Standardized tests do not capture how students learn, nor the environments in which they do so. Education is a dynamic process. Due to a variety of factors - interests, health, homelife, and socioeconomic status among them - students do not learn at the same pace, nor do they learn in equitable environments. Students living in poverty usually have fewer resources to be able to do schoolwork and make academic progress than those who are more affluent. This fact is compounded by the problematic way in which the AAA has been implemented in schools. For example, at the high school level, the status of the entire school is determined by one standardized test, given on one day at the 11th grade level. It does not capture how students have made progress from year to year. If it did, it would be clear that all students learn at all schools, albeit at different rates for different reasons. And some of the reasons that disrupt student learning have nothing to do with what happens within the classroom. The only failure here is not on the schools or the students, but on us as a state and a society that do not allow all students to have what they need to live, learn, and thrive. 

Instead, the Alabama Accountability Act stigmatizes schools and communities and undermines the public system. The “failing” label creates a public perception that no learning is happening in those schools, and that the best option for the students is to move them to a different school. However, studies show that students who move schools often demonstrate negative behavioral and educational outcomes. Another consequence of the student leaving the public school system is the effective defunding of those schools. Both charter schools and vouchers leach money away from public schools, yet the operating costs of the public schools remain largely the same, making it more difficult for those schools and their remaining students to get the help they need. Even if a school improves in this problematic system, by defining “failing” as the bottom six percent of schools, there will always be schools stigmatized.

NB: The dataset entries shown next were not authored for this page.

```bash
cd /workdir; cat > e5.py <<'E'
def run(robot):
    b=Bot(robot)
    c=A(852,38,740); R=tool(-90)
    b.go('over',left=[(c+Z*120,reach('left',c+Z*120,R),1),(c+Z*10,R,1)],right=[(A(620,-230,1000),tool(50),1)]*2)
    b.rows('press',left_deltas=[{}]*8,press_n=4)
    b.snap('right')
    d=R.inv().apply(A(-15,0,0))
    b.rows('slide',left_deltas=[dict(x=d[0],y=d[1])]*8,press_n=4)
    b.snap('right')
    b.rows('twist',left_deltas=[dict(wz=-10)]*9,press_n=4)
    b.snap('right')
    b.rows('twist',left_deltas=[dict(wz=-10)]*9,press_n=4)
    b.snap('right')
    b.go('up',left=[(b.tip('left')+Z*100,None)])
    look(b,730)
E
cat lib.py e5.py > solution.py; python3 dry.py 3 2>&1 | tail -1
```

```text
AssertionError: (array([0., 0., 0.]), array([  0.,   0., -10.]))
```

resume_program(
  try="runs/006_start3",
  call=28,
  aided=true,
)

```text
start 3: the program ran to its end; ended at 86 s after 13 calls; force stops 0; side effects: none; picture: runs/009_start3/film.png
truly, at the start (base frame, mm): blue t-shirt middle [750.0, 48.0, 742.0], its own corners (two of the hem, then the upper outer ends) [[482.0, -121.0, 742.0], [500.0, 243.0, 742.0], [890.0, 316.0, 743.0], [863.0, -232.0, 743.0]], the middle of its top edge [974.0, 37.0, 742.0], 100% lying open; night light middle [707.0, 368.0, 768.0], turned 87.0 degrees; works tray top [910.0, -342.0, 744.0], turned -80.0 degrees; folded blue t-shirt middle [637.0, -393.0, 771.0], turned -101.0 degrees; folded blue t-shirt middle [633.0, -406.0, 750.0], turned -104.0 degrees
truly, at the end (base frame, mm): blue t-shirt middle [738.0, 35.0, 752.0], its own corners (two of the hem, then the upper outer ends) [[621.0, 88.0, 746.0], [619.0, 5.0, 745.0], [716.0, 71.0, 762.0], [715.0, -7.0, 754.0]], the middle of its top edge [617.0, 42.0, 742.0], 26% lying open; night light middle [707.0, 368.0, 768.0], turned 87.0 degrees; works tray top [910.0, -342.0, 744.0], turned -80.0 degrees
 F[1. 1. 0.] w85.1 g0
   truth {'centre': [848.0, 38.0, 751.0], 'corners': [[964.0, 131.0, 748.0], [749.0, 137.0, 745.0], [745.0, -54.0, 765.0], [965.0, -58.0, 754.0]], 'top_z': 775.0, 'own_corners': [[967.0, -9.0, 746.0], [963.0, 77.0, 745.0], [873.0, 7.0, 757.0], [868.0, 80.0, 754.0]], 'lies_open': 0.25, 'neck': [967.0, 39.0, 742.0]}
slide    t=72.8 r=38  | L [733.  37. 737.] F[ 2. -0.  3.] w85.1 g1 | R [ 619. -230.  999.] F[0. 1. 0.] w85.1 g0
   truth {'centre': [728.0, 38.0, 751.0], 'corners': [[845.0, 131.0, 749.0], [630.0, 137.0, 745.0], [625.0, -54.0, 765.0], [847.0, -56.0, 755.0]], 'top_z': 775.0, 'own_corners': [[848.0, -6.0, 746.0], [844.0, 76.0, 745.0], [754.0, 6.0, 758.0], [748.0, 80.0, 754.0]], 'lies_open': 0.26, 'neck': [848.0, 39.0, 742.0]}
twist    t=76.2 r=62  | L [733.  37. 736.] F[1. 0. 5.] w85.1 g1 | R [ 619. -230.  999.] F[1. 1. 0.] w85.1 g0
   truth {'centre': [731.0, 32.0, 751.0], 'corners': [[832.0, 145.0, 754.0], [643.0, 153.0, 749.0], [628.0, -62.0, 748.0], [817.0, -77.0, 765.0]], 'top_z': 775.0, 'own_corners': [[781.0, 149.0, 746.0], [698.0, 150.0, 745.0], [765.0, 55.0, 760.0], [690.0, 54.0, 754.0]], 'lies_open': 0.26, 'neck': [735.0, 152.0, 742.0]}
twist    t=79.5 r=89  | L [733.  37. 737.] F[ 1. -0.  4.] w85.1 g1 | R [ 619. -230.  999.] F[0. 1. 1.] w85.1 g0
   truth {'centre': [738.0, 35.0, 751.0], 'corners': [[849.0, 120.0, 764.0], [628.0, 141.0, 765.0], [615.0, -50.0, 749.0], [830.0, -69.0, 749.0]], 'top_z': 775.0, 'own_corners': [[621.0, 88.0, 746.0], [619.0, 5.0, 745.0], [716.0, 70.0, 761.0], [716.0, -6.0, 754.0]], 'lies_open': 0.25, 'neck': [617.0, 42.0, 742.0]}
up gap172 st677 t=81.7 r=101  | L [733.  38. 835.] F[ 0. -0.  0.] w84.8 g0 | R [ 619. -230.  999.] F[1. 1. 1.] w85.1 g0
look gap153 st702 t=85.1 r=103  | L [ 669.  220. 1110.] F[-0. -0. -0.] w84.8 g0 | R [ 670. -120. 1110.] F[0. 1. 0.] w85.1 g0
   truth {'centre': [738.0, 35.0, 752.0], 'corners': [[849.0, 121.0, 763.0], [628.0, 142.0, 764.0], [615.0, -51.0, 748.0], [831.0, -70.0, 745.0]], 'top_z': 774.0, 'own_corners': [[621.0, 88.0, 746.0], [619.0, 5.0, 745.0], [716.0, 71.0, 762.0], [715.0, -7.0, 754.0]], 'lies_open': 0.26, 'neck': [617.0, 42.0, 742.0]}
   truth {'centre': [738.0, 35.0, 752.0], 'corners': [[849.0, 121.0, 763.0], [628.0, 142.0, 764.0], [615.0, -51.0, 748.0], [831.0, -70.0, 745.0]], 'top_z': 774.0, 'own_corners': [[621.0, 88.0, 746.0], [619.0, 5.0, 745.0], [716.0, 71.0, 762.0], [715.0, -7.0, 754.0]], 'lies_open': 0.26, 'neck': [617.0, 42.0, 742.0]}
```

Despite over a decade of these “school choice” schemes, public schools remain extremely popular amongst parents with school aged children, with at least seventy-five percent support across multiple polls. So in order to stir more distrust between parents, educators, and the school system, privatizers have cooked up new controversies over teaching Black history (falsely labeled as critical race theory),  anti-LGTBQ+ attacks, and campaigning against teachers’ unions. This has turned schools into fronts of the raging culture war, a development parents overwhelmingly do not want to see. It’s all to push the myth of failing schools

Improving schools was never the point of the Alabama Accountability Act. It was purely designed to privatize a public service, one that is essential to a thriving democracy, through the means of school voucher schemes and the related phenomena of charter schools. To do so, the state manufactured a “failing schools” list to lessen the perception of public schools. The victims of these schemes are frequently the poorest and most vulnerable among us. Alabama deserves a top rate education system. And we know what makes schools work—ask the educators. The Alabama Accountability Act and its false narrative of “failing” schools does nothing to give schools or students the support they need. It is only a way to undermine public schools. Alabama’s students, educators, and citizenry deserve better.


Wes Lybrand has worked in education for fourteen years, including as a high school history teacher for the last seven years. In addition to teaching, Wes spends time doing research on the history of white supremacy and civil rights in Alabama.